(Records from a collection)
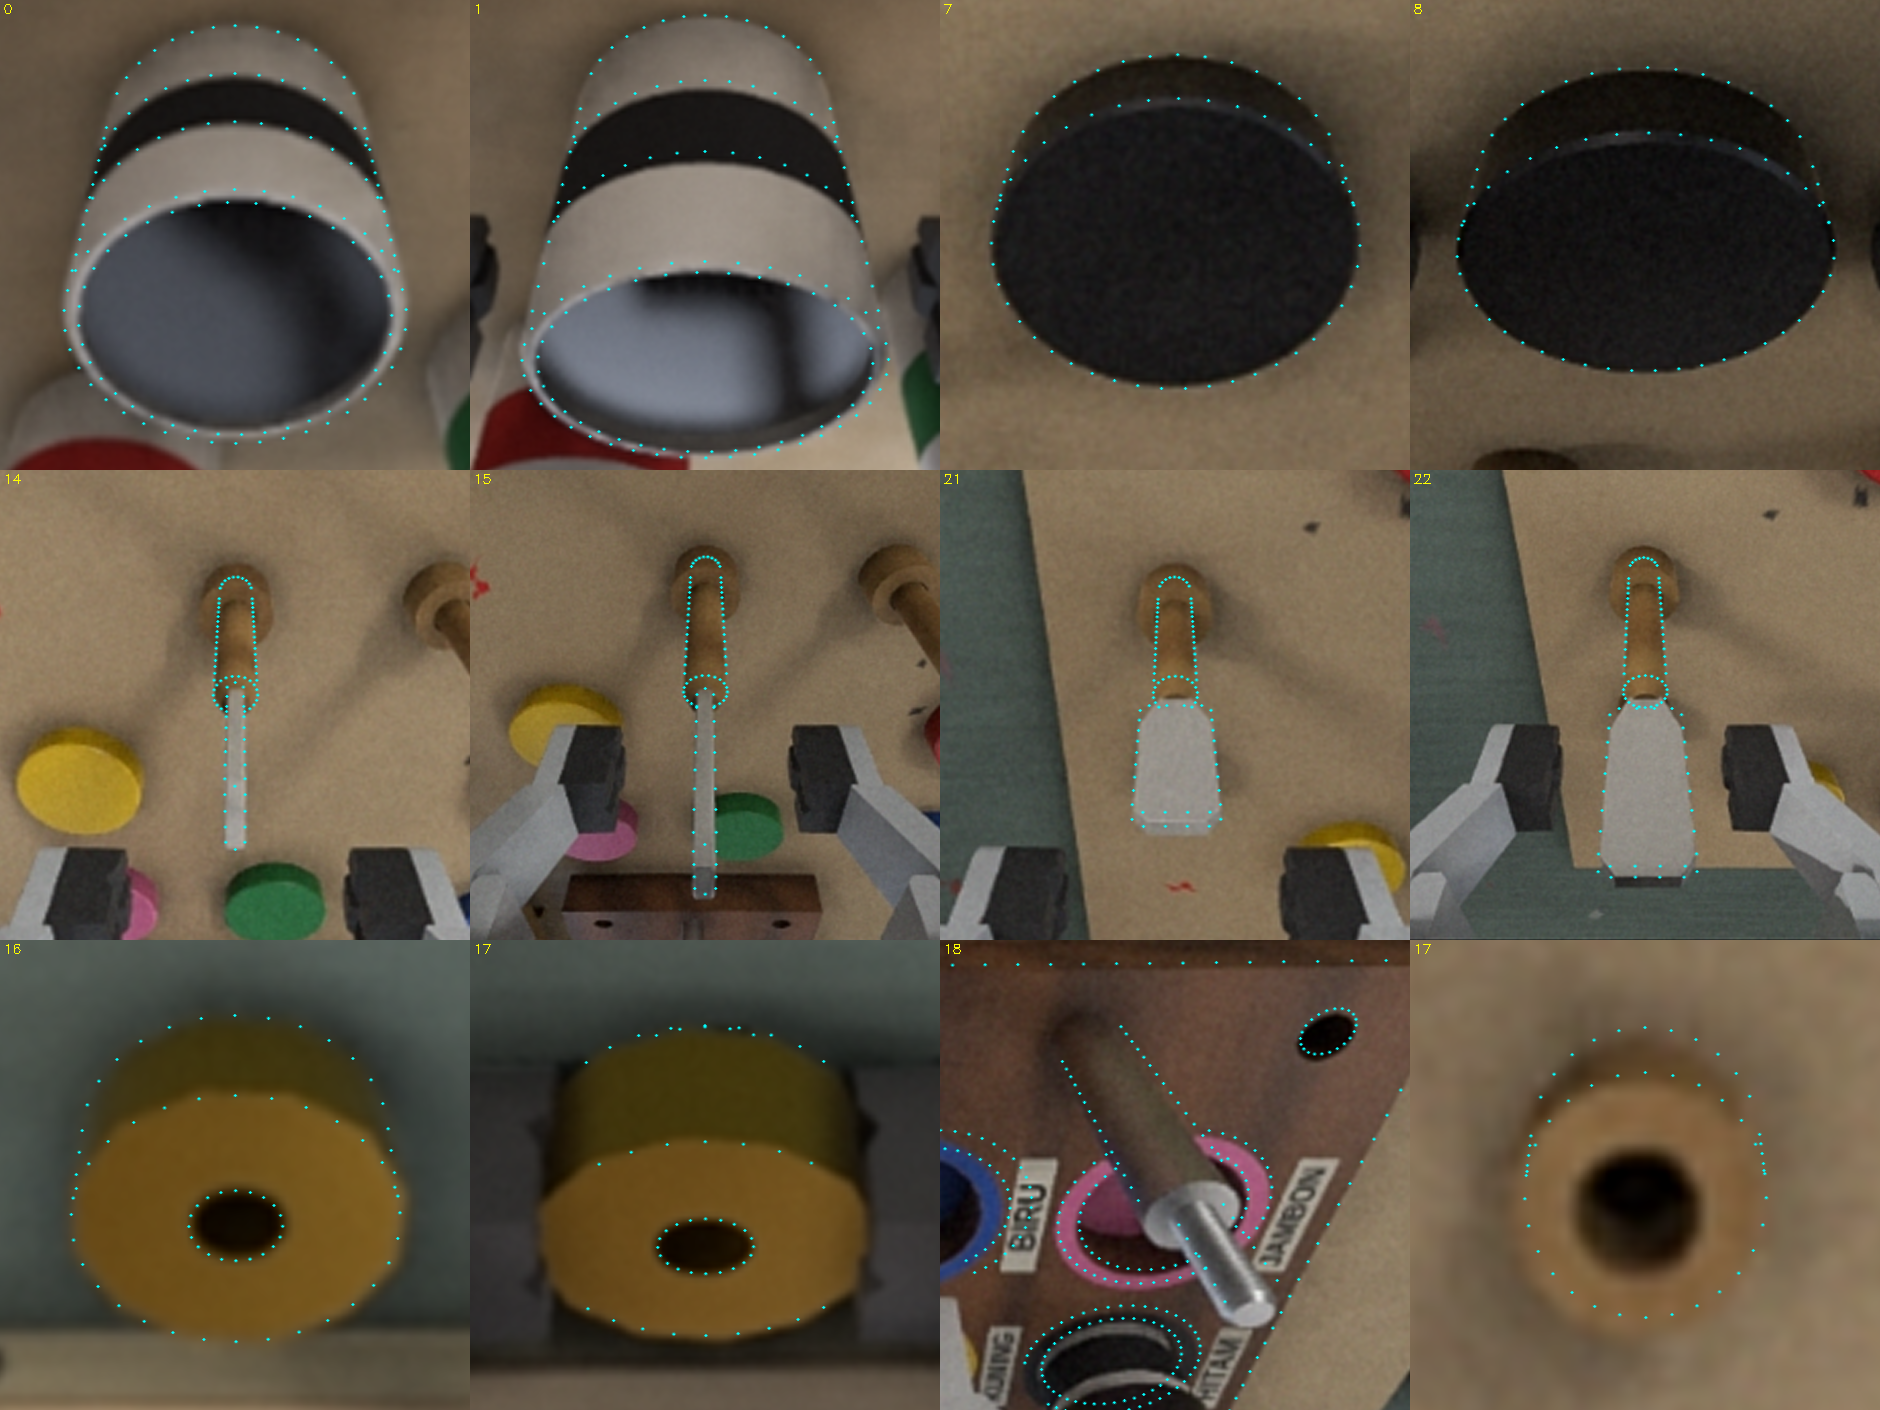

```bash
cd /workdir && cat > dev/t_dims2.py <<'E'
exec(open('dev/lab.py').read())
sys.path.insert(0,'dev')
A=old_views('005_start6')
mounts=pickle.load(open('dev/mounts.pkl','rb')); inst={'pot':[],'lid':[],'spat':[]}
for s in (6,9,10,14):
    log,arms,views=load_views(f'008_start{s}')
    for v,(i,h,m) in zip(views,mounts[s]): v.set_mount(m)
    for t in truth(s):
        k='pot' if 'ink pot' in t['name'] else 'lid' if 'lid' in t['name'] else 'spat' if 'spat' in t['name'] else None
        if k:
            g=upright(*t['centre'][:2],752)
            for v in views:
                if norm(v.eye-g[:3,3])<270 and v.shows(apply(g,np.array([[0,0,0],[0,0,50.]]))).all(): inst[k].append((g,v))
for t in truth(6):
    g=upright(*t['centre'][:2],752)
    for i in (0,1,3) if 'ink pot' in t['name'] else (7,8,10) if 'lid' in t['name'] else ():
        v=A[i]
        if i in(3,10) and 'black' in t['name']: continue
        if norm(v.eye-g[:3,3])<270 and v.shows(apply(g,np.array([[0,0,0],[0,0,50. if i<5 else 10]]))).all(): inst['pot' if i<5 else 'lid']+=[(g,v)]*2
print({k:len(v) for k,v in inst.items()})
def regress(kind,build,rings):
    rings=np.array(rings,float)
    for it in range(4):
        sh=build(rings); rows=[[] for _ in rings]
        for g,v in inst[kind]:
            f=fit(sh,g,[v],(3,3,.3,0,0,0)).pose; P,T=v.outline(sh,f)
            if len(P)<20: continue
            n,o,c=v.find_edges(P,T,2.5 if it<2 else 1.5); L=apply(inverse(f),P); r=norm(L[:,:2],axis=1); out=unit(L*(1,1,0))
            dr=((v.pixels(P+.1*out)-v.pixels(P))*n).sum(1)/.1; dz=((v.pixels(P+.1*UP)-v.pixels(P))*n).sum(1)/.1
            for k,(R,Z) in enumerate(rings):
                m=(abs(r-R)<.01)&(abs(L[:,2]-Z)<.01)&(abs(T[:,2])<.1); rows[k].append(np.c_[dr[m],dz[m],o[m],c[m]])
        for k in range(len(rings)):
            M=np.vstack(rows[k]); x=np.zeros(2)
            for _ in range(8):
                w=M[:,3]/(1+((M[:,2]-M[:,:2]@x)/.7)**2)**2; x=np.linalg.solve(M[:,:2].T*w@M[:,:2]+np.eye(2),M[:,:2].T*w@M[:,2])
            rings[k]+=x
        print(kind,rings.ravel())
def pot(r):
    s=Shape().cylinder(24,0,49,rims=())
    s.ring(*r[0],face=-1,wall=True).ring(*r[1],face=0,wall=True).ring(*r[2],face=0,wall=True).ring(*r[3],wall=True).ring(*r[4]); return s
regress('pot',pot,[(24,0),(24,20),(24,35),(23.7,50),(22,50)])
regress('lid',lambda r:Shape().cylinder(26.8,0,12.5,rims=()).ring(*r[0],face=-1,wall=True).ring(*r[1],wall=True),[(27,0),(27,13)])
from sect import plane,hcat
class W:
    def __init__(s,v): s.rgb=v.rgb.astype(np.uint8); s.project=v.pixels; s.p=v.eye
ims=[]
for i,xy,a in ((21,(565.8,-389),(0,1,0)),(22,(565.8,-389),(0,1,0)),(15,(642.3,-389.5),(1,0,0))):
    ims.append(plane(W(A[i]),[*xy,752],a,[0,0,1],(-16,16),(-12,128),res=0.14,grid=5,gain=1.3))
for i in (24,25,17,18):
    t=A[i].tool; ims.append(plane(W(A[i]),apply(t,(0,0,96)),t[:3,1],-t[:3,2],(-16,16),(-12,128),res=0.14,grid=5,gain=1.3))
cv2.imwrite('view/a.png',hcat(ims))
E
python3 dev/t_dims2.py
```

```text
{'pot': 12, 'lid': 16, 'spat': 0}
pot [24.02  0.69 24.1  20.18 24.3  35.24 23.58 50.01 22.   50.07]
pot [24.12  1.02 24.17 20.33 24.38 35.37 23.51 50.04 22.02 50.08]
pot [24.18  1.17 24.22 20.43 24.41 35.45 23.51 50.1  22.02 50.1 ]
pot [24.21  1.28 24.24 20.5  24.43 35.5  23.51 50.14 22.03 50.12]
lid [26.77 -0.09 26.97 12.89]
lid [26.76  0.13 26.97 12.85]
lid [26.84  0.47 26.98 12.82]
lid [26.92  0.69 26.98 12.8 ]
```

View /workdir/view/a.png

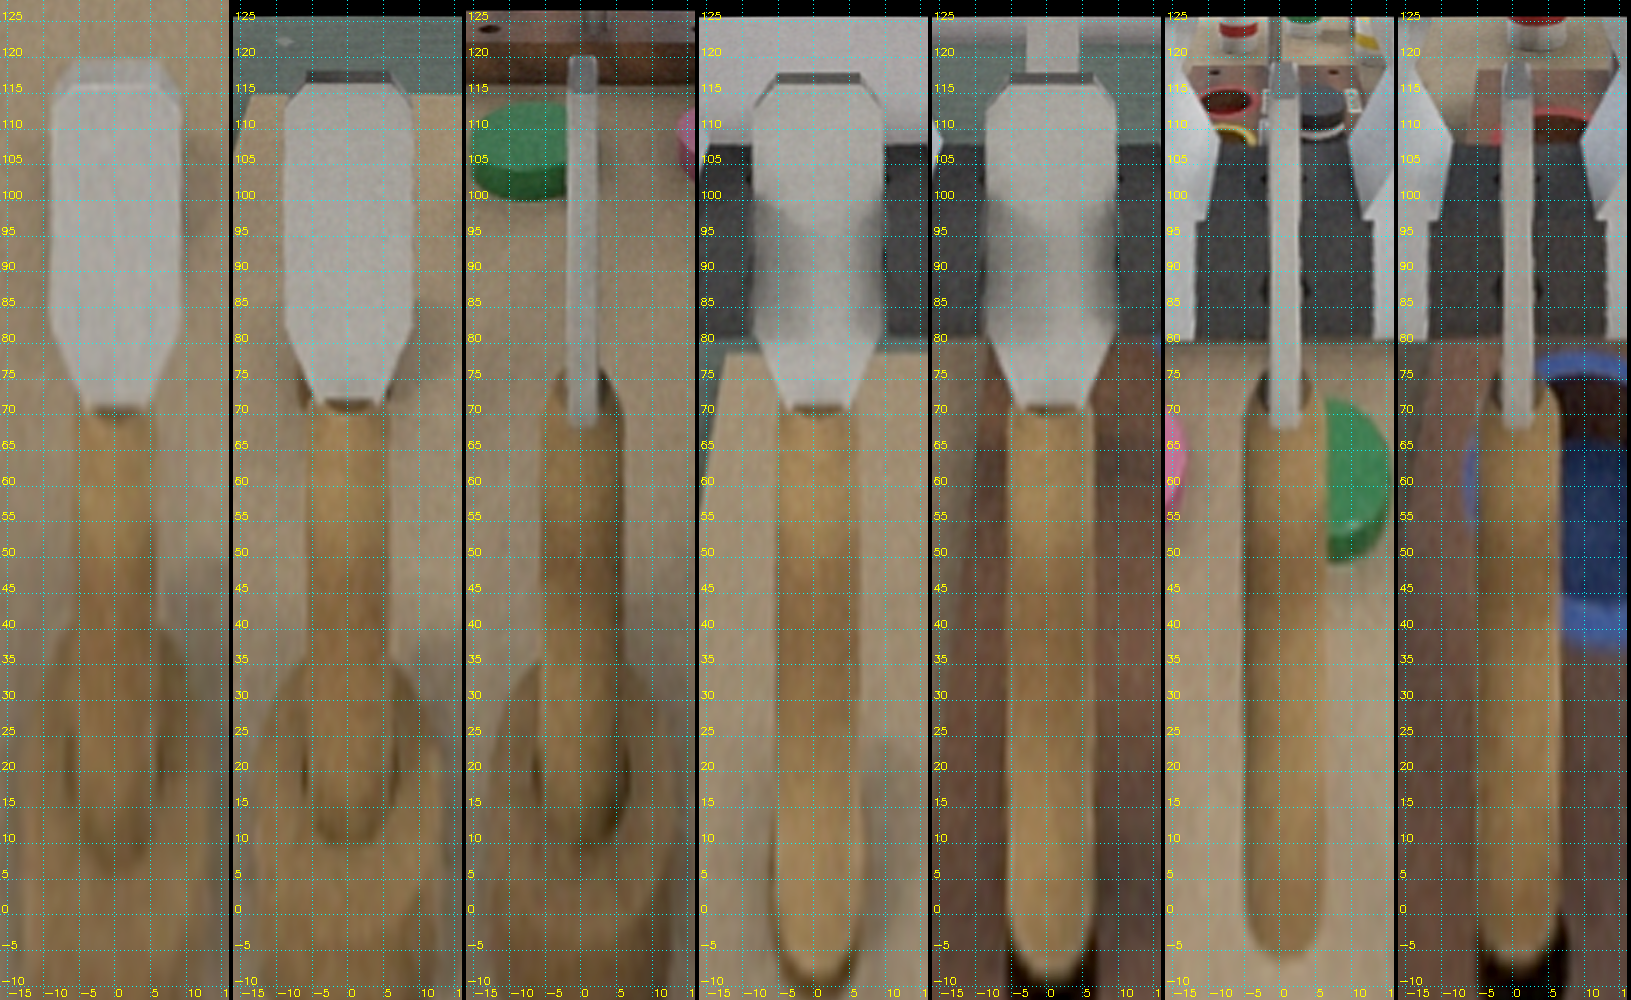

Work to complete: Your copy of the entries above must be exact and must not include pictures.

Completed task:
```bash
cd /workdir && cat > dev/t_dims2.py <<'E'
exec(open('dev/lab.py').read())
sys.path.insert(0,'dev')
A=old_views('005_start6')
mounts=pickle.load(open('dev/mounts.pkl','rb')); inst={'pot':[],'lid':[],'spat':[]}
for s in (6,9,10,14):
    log,arms,views=load_views(f'008_start{s}')
    for v,(i,h,m) in zip(views,mounts[s]): v.set_mount(m)
    for t in truth(s):
        k='pot' if 'ink pot' in t['name'] else 'lid' if 'lid' in t['name'] else 'spat' if 'spat' in t['name'] else None
        if k:
            g=upright(*t['centre'][:2],752)
            for v in views:
                if norm(v.eye-g[:3,3])<270 and v.shows(apply(g,np.array([[0,0,0],[0,0,50.]]))).all(): inst[k].append((g,v))
for t in truth(6):
    g=upright(*t['centre'][:2],752)
    for i in (0,1,3) if 'ink pot' in t['name'] else (7,8,10) if 'lid' in t['name'] else ():
        v=A[i]
        if i in(3,10) and 'black' in t['name']: continue
        if norm(v.eye-g[:3,3])<270 and v.shows(apply(g,np.array([[0,0,0],[0,0,50. if i<5 else 10]]))).all(): inst['pot' if i<5 else 'lid']+=[(g,v)]*2
print({k:len(v) for k,v in inst.items()})
def regress(kind,build,rings):
    rings=np.array(rings,float)
    for it in range(4):
        sh=build(rings); rows=[[] for _ in rings]
        for g,v in inst[kind]:
            f=fit(sh,g,[v],(3,3,.3,0,0,0)).pose; P,T=v.outline(sh,f)
            if len(P)<20: continue
            n,o,c=v.find_edges(P,T,2.5 if it<2 else 1.5); L=apply(inverse(f),P); r=norm(L[:,:2],axis=1); out=unit(L*(1,1,0))
            dr=((v.pixels(P+.1*out)-v.pixels(P))*n).sum(1)/.1; dz=((v.pixels(P+.1*UP)-v.pixels(P))*n).sum(1)/.1
            for k,(R,Z) in enumerate(rings):
                m=(abs(r-R)<.01)&(abs(L[:,2]-Z)<.01)&(abs(T[:,2])<.1); rows[k].append(np.c_[dr[m],dz[m],o[m],c[m]])
        for k in range(len(rings)):
            M=np.vstack(rows[k]); x=np.zeros(2)
            for _ in range(8):
                w=M[:,3]/(1+((M[:,2]-M[:,:2]@x)/.7)**2)**2; x=np.linalg.solve(M[:,:2].T*w@M[:,:2]+np.eye(2),M[:,:2].T*w@M[:,2])
            rings[k]+=x
        print(kind,rings.ravel())
def pot(r):
    s=Shape().cylinder(24,0,49,rims=())
    s.ring(*r[0],face=-1,wall=True).ring(*r[1],face=0,wall=True).ring(*r[2],face=0,wall=True).ring(*r[3],wall=True).ring(*r[4]); return s
regress('pot',pot,[(24,0),(24,20),(24,35),(23.7,50),(22,50)])
regress('lid',lambda r:Shape().cylinder(26.8,0,12.5,rims=()).ring(*r[0],face=-1,wall=True).ring(*r[1],wall=True),[(27,0),(27,13)])
from sect import plane,hcat
class W:
    def __init__(s,v): s.rgb=v.rgb.astype(np.uint8); s.project=v.pixels; s.p=v.eye
ims=[]
for i,xy,a in ((21,(565.8,-389),(0,1,0)),(22,(565.8,-389),(0,1,0)),(15,(642.3,-389.5),(1,0,0))):
    ims.append(plane(W(A[i]),[*xy,752],a,[0,0,1],(-16,16),(-12,128),res=0.14,grid=5,gain=1.3))
for i in (24,25,17,18):
    t=A[i].tool; ims.append(plane(W(A[i]),apply(t,(0,0,96)),t[:3,1],-t[:3,2],(-16,16),(-12,128),res=0.14,grid=5,gain=1.3))
cv2.imwrite('view/a.png',hcat(ims))
E
python3 dev/t_dims2.py
```

```text
{'pot': 12, 'lid': 16, 'spat': 0}
pot [24.02  0.69 24.1  20.18 24.3  35.24 23.58 50.01 22.   50.07]
pot [24.12  1.02 24.17 20.33 24.38 35.37 23.51 50.04 22.02 50.08]
pot [24.18  1.17 24.22 20.43 24.41 35.45 23.51 50.1  22.02 50.1 ]
pot [24.21  1.28 24.24 20.5  24.43 35.5  23.51 50.14 22.03 50.12]
lid [26.77 -0.09 26.97 12.89]
lid [26.76  0.13 26.97 12.85]
lid [26.84  0.47 26.98 12.82]
lid [26.92  0.69 26.98 12.8 ]
```

View /workdir/view/a.png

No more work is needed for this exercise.